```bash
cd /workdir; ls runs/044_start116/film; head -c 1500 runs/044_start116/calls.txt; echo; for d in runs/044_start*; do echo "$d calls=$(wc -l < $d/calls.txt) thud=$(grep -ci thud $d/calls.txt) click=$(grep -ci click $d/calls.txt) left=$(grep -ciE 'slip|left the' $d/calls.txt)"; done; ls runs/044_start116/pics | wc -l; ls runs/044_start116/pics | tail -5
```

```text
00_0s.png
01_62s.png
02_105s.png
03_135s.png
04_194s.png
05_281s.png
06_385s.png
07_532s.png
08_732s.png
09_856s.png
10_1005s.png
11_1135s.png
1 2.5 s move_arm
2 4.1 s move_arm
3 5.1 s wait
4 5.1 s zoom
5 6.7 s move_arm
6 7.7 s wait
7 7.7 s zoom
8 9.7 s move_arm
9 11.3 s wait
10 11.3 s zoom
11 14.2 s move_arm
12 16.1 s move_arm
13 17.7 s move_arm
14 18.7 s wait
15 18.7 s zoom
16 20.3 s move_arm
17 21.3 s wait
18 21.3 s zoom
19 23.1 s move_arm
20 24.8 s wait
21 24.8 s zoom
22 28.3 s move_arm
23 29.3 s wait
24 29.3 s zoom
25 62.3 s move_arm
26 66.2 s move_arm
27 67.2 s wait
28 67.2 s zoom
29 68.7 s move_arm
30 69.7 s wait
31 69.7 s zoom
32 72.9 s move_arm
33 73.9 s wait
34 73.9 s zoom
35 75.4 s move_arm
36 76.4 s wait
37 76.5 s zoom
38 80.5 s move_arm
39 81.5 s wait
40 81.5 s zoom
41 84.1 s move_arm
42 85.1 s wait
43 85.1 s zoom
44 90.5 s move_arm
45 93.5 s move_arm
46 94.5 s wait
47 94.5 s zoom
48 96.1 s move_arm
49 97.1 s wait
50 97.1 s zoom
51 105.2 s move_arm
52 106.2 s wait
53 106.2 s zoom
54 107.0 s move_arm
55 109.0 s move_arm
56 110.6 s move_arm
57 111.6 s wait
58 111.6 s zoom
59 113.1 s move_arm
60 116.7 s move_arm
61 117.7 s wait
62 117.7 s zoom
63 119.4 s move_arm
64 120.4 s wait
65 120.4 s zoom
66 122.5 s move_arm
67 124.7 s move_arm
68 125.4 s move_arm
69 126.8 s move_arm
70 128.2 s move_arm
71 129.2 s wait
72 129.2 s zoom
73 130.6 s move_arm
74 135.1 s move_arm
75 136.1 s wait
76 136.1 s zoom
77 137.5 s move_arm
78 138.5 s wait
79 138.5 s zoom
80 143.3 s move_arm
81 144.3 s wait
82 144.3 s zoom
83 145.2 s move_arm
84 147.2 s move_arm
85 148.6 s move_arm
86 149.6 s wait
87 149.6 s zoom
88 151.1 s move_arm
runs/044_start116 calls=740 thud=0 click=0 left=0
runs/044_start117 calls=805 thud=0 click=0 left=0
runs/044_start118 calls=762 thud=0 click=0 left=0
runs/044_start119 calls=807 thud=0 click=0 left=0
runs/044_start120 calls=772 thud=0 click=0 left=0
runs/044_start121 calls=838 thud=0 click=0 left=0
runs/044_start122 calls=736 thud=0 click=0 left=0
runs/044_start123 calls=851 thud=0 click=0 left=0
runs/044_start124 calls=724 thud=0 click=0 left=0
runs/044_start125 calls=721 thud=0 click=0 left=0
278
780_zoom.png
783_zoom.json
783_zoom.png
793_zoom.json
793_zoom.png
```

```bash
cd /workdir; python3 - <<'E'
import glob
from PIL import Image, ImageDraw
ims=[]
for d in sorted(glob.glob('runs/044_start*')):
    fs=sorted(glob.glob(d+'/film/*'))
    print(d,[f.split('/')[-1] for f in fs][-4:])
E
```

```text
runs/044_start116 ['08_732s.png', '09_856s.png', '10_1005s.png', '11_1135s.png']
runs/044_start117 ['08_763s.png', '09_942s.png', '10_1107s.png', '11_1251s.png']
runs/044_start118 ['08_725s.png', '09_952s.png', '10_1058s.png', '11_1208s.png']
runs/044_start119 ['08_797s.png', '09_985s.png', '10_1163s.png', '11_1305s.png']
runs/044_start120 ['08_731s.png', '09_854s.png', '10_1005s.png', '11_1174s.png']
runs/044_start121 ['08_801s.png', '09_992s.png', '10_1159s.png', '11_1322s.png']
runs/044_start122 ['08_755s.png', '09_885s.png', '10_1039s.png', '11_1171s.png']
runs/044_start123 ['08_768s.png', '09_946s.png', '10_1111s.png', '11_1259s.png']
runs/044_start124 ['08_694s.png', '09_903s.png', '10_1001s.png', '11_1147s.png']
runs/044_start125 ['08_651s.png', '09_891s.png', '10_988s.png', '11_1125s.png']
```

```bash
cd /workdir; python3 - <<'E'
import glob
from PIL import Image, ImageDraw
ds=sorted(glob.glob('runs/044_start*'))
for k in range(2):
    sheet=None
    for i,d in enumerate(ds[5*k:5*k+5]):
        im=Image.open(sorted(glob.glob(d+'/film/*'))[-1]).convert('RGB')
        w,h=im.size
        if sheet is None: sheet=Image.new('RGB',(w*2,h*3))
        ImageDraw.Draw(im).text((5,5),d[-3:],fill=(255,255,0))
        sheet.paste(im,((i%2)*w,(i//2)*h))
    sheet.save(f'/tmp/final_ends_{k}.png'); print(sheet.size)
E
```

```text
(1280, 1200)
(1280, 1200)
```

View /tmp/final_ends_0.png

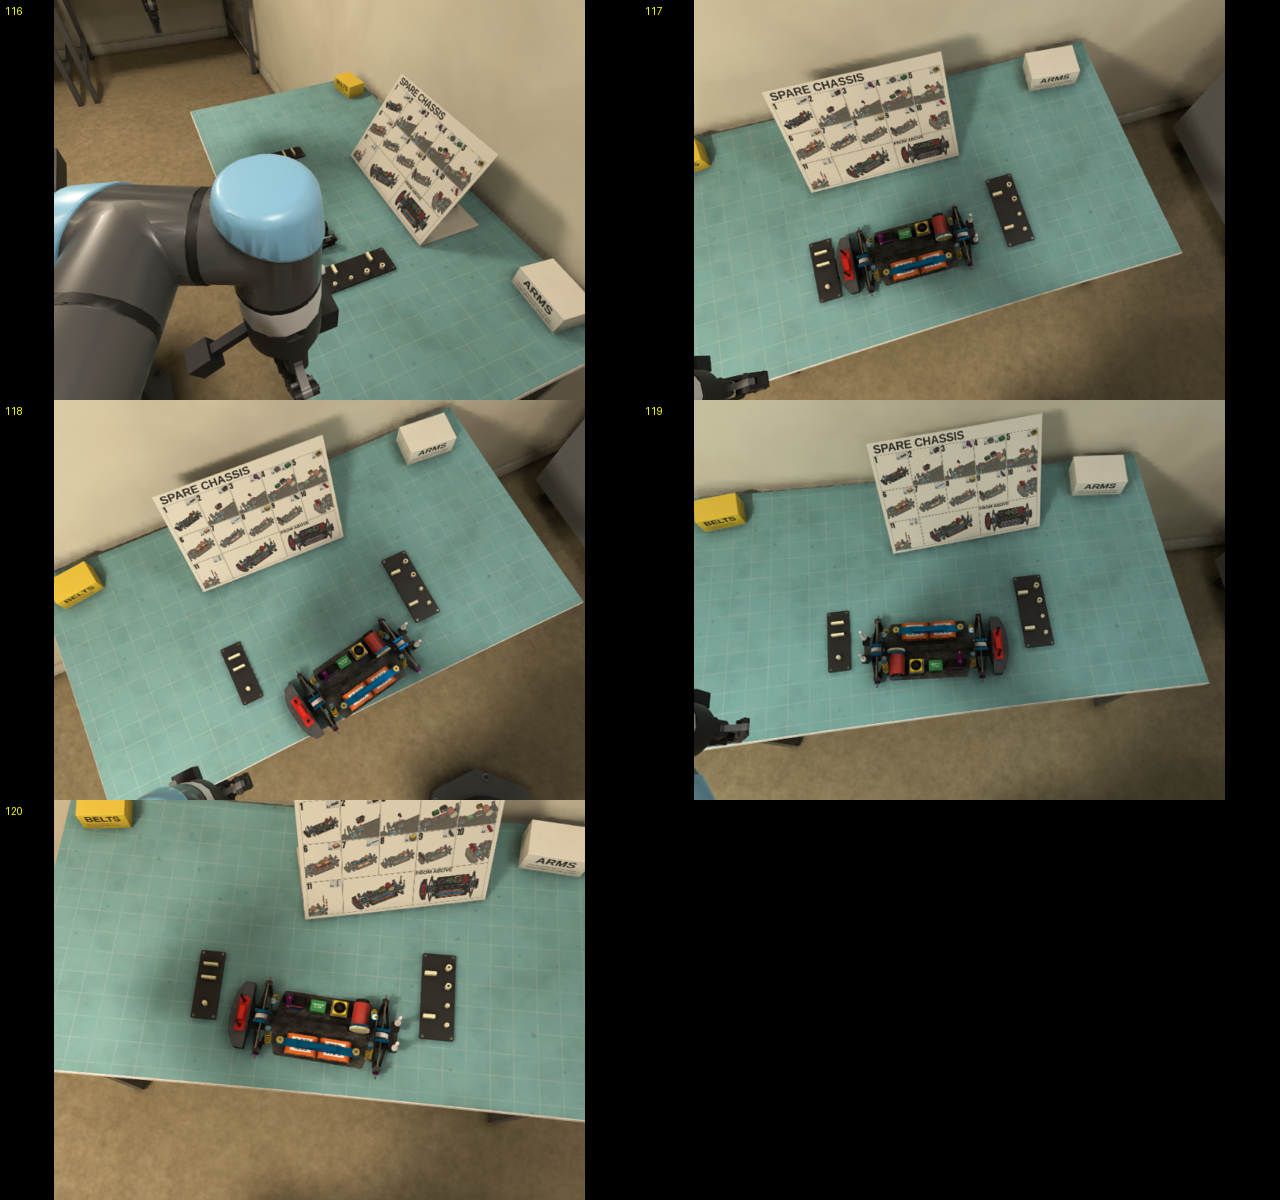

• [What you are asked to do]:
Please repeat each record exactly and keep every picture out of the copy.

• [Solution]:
```bash
cd /workdir; ls runs/044_start116/film; head -c 1500 runs/044_start116/calls.txt; echo; for d in runs/044_start*; do echo "$d calls=$(wc -l < $d/calls.txt) thud=$(grep -ci thud $d/calls.txt) click=$(grep -ci click $d/calls.txt) left=$(grep -ciE 'slip|left the' $d/calls.txt)"; done; ls runs/044_start116/pics | wc -l; ls runs/044_start116/pics | tail -5
```

```text
00_0s.png
01_62s.png
02_105s.png
03_135s.png
04_194s.png
05_281s.png
06_385s.png
07_532s.png
08_732s.png
09_856s.png
10_1005s.png
11_1135s.png
1 2.5 s move_arm
2 4.1 s move_arm
3 5.1 s wait
4 5.1 s zoom
5 6.7 s move_arm
6 7.7 s wait
7 7.7 s zoom
8 9.7 s move_arm
9 11.3 s wait
10 11.3 s zoom
11 14.2 s move_arm
12 16.1 s move_arm
13 17.7 s move_arm
14 18.7 s wait
15 18.7 s zoom
16 20.3 s move_arm
17 21.3 s wait
18 21.3 s zoom
19 23.1 s move_arm
20 24.8 s wait
21 24.8 s zoom
22 28.3 s move_arm
23 29.3 s wait
24 29.3 s zoom
25 62.3 s move_arm
26 66.2 s move_arm
27 67.2 s wait
28 67.2 s zoom
29 68.7 s move_arm
30 69.7 s wait
31 69.7 s zoom
32 72.9 s move_arm
33 73.9 s wait
34 73.9 s zoom
35 75.4 s move_arm
36 76.4 s wait
37 76.5 s zoom
38 80.5 s move_arm
39 81.5 s wait
40 81.5 s zoom
41 84.1 s move_arm
42 85.1 s wait
43 85.1 s zoom
44 90.5 s move_arm
45 93.5 s move_arm
46 94.5 s wait
47 94.5 s zoom
48 96.1 s move_arm
49 97.1 s wait
50 97.1 s zoom
51 105.2 s move_arm
52 106.2 s wait
53 106.2 s zoom
54 107.0 s move_arm
55 109.0 s move_arm
56 110.6 s move_arm
57 111.6 s wait
58 111.6 s zoom
59 113.1 s move_arm
60 116.7 s move_arm
61 117.7 s wait
62 117.7 s zoom
63 119.4 s move_arm
64 120.4 s wait
65 120.4 s zoom
66 122.5 s move_arm
67 124.7 s move_arm
68 125.4 s move_arm
69 126.8 s move_arm
70 128.2 s move_arm
71 129.2 s wait
72 129.2 s zoom
73 130.6 s move_arm
74 135.1 s move_arm
75 136.1 s wait
76 136.1 s zoom
77 137.5 s move_arm
78 138.5 s wait
79 138.5 s zoom
80 143.3 s move_arm
81 144.3 s wait
82 144.3 s zoom
83 145.2 s move_arm
84 147.2 s move_arm
85 148.6 s move_arm
86 149.6 s wait
87 149.6 s zoom
88 151.1 s move_arm
runs/044_start116 calls=740 thud=0 click=0 left=0
runs/044_start117 calls=805 thud=0 click=0 left=0
runs/044_start118 calls=762 thud=0 click=0 left=0
runs/044_start119 calls=807 thud=0 click=0 left=0
runs/044_start120 calls=772 thud=0 click=0 left=0
runs/044_start121 calls=838 thud=0 click=0 left=0
runs/044_start122 calls=736 thud=0 click=0 left=0
runs/044_start123 calls=851 thud=0 click=0 left=0
runs/044_start124 calls=724 thud=0 click=0 left=0
runs/044_start125 calls=721 thud=0 click=0 left=0
278
780_zoom.png
783_zoom.json
783_zoom.png
793_zoom.json
793_zoom.png
```

```bash
cd /workdir; python3 - <<'E'
import glob
from PIL import Image, ImageDraw
ims=[]
for d in sorted(glob.glob('runs/044_start*')):
    fs=sorted(glob.glob(d+'/film/*'))
    print(d,[f.split('/')[-1] for f in fs][-4:])
E
```

```text
runs/044_start116 ['08_732s.png', '09_856s.png', '10_1005s.png', '11_1135s.png']
runs/044_start117 ['08_763s.png', '09_942s.png', '10_1107s.png', '11_1251s.png']
runs/044_start118 ['08_725s.png', '09_952s.png', '10_1058s.png', '11_1208s.png']
runs/044_start119 ['08_797s.png', '09_985s.png', '10_1163s.png', '11_1305s.png']
runs/044_start120 ['08_731s.png', '09_854s.png', '10_1005s.png', '11_1174s.png']
runs/044_start121 ['08_801s.png', '09_992s.png', '10_1159s.png', '11_1322s.png']
runs/044_start122 ['08_755s.png', '09_885s.png', '10_1039s.png', '11_1171s.png']
runs/044_start123 ['08_768s.png', '09_946s.png', '10_1111s.png', '11_1259s.png']
runs/044_start124 ['08_694s.png', '09_903s.png', '10_1001s.png', '11_1147s.png']
runs/044_start125 ['08_651s.png', '09_891s.png', '10_988s.png', '11_1125s.png']
```

```bash
cd /workdir; python3 - <<'E'
import glob
from PIL import Image, ImageDraw
ds=sorted(glob.glob('runs/044_start*'))
for k in range(2):
    sheet=None
    for i,d in enumerate(ds[5*k:5*k+5]):
        im=Image.open(sorted(glob.glob(d+'/film/*'))[-1]).convert('RGB')
        w,h=im.size
        if sheet is None: sheet=Image.new('RGB',(w*2,h*3))
        ImageDraw.Draw(im).text((5,5),d[-3:],fill=(255,255,0))
        sheet.paste(im,((i%2)*w,(i//2)*h))
    sheet.save(f'/tmp/final_ends_{k}.png'); print(sheet.size)
E
```

```text
(1280, 1200)
(1280, 1200)
```

View /tmp/final_ends_0.png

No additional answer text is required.